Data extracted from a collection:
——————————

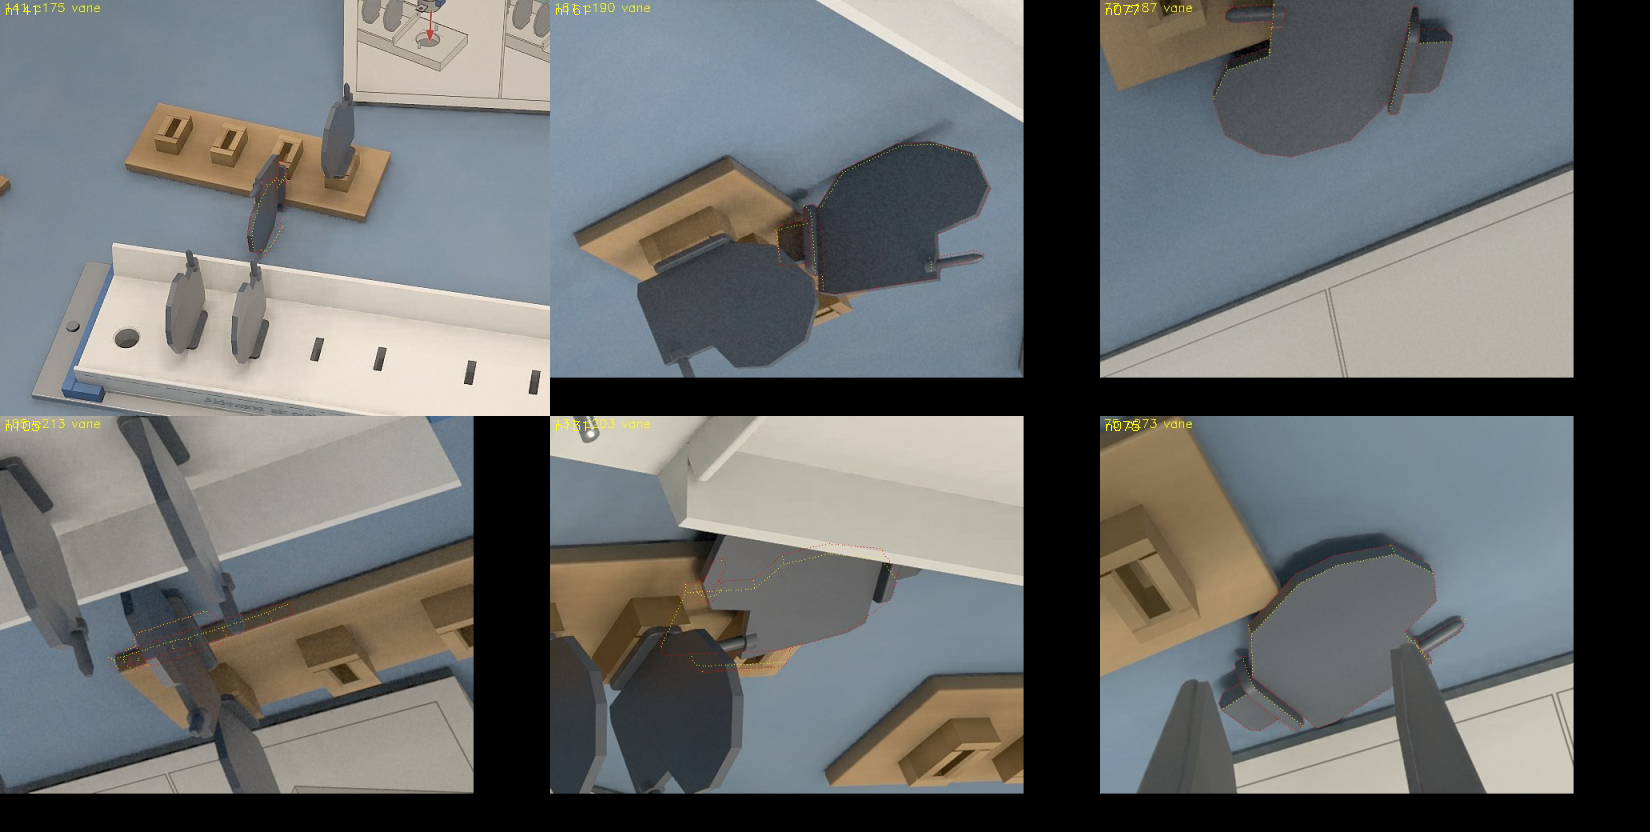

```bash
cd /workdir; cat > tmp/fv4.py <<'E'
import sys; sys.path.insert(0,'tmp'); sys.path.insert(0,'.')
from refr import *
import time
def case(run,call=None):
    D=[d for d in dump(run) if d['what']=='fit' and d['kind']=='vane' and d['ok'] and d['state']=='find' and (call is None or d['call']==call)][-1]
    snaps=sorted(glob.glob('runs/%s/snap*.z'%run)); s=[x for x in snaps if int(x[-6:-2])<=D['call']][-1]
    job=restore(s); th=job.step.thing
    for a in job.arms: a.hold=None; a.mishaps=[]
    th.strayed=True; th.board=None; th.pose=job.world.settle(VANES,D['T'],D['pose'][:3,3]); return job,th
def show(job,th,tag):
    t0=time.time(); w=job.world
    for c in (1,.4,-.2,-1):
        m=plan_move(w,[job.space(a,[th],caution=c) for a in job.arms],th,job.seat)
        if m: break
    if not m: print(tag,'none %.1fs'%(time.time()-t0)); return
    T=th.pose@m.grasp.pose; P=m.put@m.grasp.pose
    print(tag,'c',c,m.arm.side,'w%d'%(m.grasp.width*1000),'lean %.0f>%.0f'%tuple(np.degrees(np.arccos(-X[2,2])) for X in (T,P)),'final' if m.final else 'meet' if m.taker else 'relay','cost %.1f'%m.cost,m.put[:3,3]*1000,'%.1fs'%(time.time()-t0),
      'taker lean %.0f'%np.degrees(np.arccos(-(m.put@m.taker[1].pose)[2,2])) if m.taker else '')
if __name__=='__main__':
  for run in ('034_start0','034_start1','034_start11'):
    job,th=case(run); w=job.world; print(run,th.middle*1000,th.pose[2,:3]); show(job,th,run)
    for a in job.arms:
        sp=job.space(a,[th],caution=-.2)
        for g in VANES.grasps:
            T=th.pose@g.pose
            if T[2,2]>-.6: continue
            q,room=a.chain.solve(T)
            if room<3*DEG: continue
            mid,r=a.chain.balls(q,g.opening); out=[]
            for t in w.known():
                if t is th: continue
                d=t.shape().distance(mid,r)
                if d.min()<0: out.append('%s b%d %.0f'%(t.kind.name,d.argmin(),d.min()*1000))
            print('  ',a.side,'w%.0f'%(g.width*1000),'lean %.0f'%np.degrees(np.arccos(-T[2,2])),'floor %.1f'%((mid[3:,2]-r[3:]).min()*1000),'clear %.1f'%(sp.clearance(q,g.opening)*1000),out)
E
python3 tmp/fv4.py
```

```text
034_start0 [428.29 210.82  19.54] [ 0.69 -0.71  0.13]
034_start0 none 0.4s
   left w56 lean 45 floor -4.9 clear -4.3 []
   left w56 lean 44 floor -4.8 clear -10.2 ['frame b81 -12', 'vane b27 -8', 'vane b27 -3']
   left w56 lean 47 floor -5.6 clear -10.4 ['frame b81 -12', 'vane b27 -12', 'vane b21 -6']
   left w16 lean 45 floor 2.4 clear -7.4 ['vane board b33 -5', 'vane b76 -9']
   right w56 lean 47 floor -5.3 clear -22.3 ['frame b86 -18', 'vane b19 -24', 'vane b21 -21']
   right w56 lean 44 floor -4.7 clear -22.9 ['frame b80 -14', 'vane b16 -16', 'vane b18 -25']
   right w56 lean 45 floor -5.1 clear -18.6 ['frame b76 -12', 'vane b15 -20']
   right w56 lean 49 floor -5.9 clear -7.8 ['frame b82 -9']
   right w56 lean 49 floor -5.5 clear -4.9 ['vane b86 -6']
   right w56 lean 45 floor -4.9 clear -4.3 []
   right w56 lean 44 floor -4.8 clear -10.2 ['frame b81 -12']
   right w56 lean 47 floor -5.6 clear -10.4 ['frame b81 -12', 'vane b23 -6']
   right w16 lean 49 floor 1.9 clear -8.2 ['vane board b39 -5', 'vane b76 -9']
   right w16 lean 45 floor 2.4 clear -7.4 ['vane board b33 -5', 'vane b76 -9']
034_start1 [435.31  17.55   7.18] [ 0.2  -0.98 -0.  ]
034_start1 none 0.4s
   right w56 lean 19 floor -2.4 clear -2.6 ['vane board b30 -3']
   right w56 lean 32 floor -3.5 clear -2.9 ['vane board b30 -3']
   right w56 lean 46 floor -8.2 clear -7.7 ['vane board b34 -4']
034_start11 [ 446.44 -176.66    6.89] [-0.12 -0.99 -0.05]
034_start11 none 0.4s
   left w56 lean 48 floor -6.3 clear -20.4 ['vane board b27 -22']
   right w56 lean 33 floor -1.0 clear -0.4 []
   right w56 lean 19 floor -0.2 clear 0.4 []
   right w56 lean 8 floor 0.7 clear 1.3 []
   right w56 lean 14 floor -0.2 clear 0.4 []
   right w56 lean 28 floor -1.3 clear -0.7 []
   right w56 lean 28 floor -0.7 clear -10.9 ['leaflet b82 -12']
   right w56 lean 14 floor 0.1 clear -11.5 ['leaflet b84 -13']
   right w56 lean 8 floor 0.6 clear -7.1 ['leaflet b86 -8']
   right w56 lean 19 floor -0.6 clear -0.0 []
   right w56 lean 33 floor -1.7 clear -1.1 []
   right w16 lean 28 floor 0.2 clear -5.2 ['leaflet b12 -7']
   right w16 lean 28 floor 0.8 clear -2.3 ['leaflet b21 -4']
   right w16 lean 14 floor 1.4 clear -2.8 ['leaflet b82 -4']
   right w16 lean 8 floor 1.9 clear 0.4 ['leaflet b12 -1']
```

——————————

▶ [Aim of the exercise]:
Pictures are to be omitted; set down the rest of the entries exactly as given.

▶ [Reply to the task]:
```bash
cd /workdir; cat > tmp/fv4.py <<'E'
import sys; sys.path.insert(0,'tmp'); sys.path.insert(0,'.')
from refr import *
import time
def case(run,call=None):
    D=[d for d in dump(run) if d['what']=='fit' and d['kind']=='vane' and d['ok'] and d['state']=='find' and (call is None or d['call']==call)][-1]
    snaps=sorted(glob.glob('runs/%s/snap*.z'%run)); s=[x for x in snaps if int(x[-6:-2])<=D['call']][-1]
    job=restore(s); th=job.step.thing
    for a in job.arms: a.hold=None; a.mishaps=[]
    th.strayed=True; th.board=None; th.pose=job.world.settle(VANES,D['T'],D['pose'][:3,3]); return job,th
def show(job,th,tag):
    t0=time.time(); w=job.world
    for c in (1,.4,-.2,-1):
        m=plan_move(w,[job.space(a,[th],caution=c) for a in job.arms],th,job.seat)
        if m: break
    if not m: print(tag,'none %.1fs'%(time.time()-t0)); return
    T=th.pose@m.grasp.pose; P=m.put@m.grasp.pose
    print(tag,'c',c,m.arm.side,'w%d'%(m.grasp.width*1000),'lean %.0f>%.0f'%tuple(np.degrees(np.arccos(-X[2,2])) for X in (T,P)),'final' if m.final else 'meet' if m.taker else 'relay','cost %.1f'%m.cost,m.put[:3,3]*1000,'%.1fs'%(time.time()-t0),
      'taker lean %.0f'%np.degrees(np.arccos(-(m.put@m.taker[1].pose)[2,2])) if m.taker else '')
if __name__=='__main__':
  for run in ('034_start0','034_start1','034_start11'):
    job,th=case(run); w=job.world; print(run,th.middle*1000,th.pose[2,:3]); show(job,th,run)
    for a in job.arms:
        sp=job.space(a,[th],caution=-.2)
        for g in VANES.grasps:
            T=th.pose@g.pose
            if T[2,2]>-.6: continue
            q,room=a.chain.solve(T)
            if room<3*DEG: continue
            mid,r=a.chain.balls(q,g.opening); out=[]
            for t in w.known():
                if t is th: continue
                d=t.shape().distance(mid,r)
                if d.min()<0: out.append('%s b%d %.0f'%(t.kind.name,d.argmin(),d.min()*1000))
            print('  ',a.side,'w%.0f'%(g.width*1000),'lean %.0f'%np.degrees(np.arccos(-T[2,2])),'floor %.1f'%((mid[3:,2]-r[3:]).min()*1000),'clear %.1f'%(sp.clearance(q,g.opening)*1000),out)
E
python3 tmp/fv4.py
```

```text
034_start0 [428.29 210.82  19.54] [ 0.69 -0.71  0.13]
034_start0 none 0.4s
   left w56 lean 45 floor -4.9 clear -4.3 []
   left w56 lean 44 floor -4.8 clear -10.2 ['frame b81 -12', 'vane b27 -8', 'vane b27 -3']
   left w56 lean 47 floor -5.6 clear -10.4 ['frame b81 -12', 'vane b27 -12', 'vane b21 -6']
   left w16 lean 45 floor 2.4 clear -7.4 ['vane board b33 -5', 'vane b76 -9']
   right w56 lean 47 floor -5.3 clear -22.3 ['frame b86 -18', 'vane b19 -24', 'vane b21 -21']
   right w56 lean 44 floor -4.7 clear -22.9 ['frame b80 -14', 'vane b16 -16', 'vane b18 -25']
   right w56 lean 45 floor -5.1 clear -18.6 ['frame b76 -12', 'vane b15 -20']
   right w56 lean 49 floor -5.9 clear -7.8 ['frame b82 -9']
   right w56 lean 49 floor -5.5 clear -4.9 ['vane b86 -6']
   right w56 lean 45 floor -4.9 clear -4.3 []
   right w56 lean 44 floor -4.8 clear -10.2 ['frame b81 -12']
   right w56 lean 47 floor -5.6 clear -10.4 ['frame b81 -12', 'vane b23 -6']
   right w16 lean 49 floor 1.9 clear -8.2 ['vane board b39 -5', 'vane b76 -9']
   right w16 lean 45 floor 2.4 clear -7.4 ['vane board b33 -5', 'vane b76 -9']
034_start1 [435.31  17.55   7.18] [ 0.2  -0.98 -0.  ]
034_start1 none 0.4s
   right w56 lean 19 floor -2.4 clear -2.6 ['vane board b30 -3']
   right w56 lean 32 floor -3.5 clear -2.9 ['vane board b30 -3']
   right w56 lean 46 floor -8.2 clear -7.7 ['vane board b34 -4']
034_start11 [ 446.44 -176.66    6.89] [-0.12 -0.99 -0.05]
034_start11 none 0.4s
   left w56 lean 48 floor -6.3 clear -20.4 ['vane board b27 -22']
   right w56 lean 33 floor -1.0 clear -0.4 []
   right w56 lean 19 floor -0.2 clear 0.4 []
   right w56 lean 8 floor 0.7 clear 1.3 []
   right w56 lean 14 floor -0.2 clear 0.4 []
   right w56 lean 28 floor -1.3 clear -0.7 []
   right w56 lean 28 floor -0.7 clear -10.9 ['leaflet b82 -12']
   right w56 lean 14 floor 0.1 clear -11.5 ['leaflet b84 -13']
   right w56 lean 8 floor 0.6 clear -7.1 ['leaflet b86 -8']
   right w56 lean 19 floor -0.6 clear -0.0 []
   right w56 lean 33 floor -1.7 clear -1.1 []
   right w16 lean 28 floor 0.2 clear -5.2 ['leaflet b12 -7']
   right w16 lean 28 floor 0.8 clear -2.3 ['leaflet b21 -4']
   right w16 lean 14 floor 1.4 clear -2.8 ['leaflet b82 -4']
   right w16 lean 8 floor 1.9 clear 0.4 ['leaflet b12 -1']
```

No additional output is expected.